Here’s the thing: if you are an e-Learning designer, especially someone who authors or develops sims and games, the book is perfect. You’ll love it. I promise. Even the index is interesting.

So let’s talk about something else. Aldrich is clear that the book is for those who develop and manage content, and I agree. That is exactly the audience he reaches. But I’d say that The Complete Guide to Simulations & Serious Games is also appropriate for anyone who buys content or makes decisions about choosing content. Of the people involved in e-Learning, the subset of those building these kinds of items from scratch is very small. It’s a tiny niche, which helps explain the book’s $72 price tag: most of us won’t do much of this. But lots of us will buy some of these products, or suites of courses that incorporate sims and games, and some more of us will be involved in outsourcing or asking for customization of them. For those in that larger set, you need this book, and I’ll tell you why.

It’s an invaluable tool at helping you to understand what you’re looking at, and what to look for, and why one product is better than another. It will help you understand why a sim may intentionally allow some learner frustration, or why it lets the “hero” just sit and do nothing for a bit, and perhaps generates a better understanding of smaller concerns, like the finer points of the didactic use of a progress bar (or its absence). Even more – and this is where I often find the most value in my own personal reading and formal coursework I have taken – it will help you articulate to management why a product is “good” or not, and why your organization should or shouldn’t buy it. (You could also call this: beware the boss who has been to a trade show.) It will help you have conversations about what you want, or not, and what you’re buying, and why. And if you study up a little bit, those who do this for a living might not think you’re such a moron when you try to explain what you want to accomplish.

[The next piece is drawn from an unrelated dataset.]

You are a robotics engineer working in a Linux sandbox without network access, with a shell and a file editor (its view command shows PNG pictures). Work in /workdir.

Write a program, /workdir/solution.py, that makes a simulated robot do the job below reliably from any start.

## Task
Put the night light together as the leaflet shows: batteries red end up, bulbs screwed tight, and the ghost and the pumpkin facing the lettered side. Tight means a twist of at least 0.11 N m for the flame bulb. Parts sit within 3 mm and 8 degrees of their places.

You know what I wish? If we had it to do over, I wish that the “e-Learning” business had started with this book. That this was the first thing trainers and training departments and creators of authoring tools had seen. “Computer games” were around before everyone had computers and Internet access and PowerPoint, and I wish e-Learning had started here, before online training as an industry managed to replicate the very worst elements of the traditional classroom experience. I wish this book as a starter gift for everyone who enters the e-Learning or training design and development field: a new person starting with this would not accept flying lines of text supported by word-for-word narration as anything resembling a learning experience.

And that’s where Aldrich ends, too. In a most satisfying closure, he calls for a rethinking of how we teach – adults, children, anyone. He admits that the book, “designed to look like a helpful guide … underneath is an attack on all of the educational and knowledge industries … a manifesto for the overthrow of the intellectual legacy of civilization to date.” And I say more power to him.

 

Aldrich, Clark. The Complete Guide to Simulations & Serious Games. 2010: Pfeiffer. 533 pages. Hardback: $72. Available for Kindle e-reader: $64.80.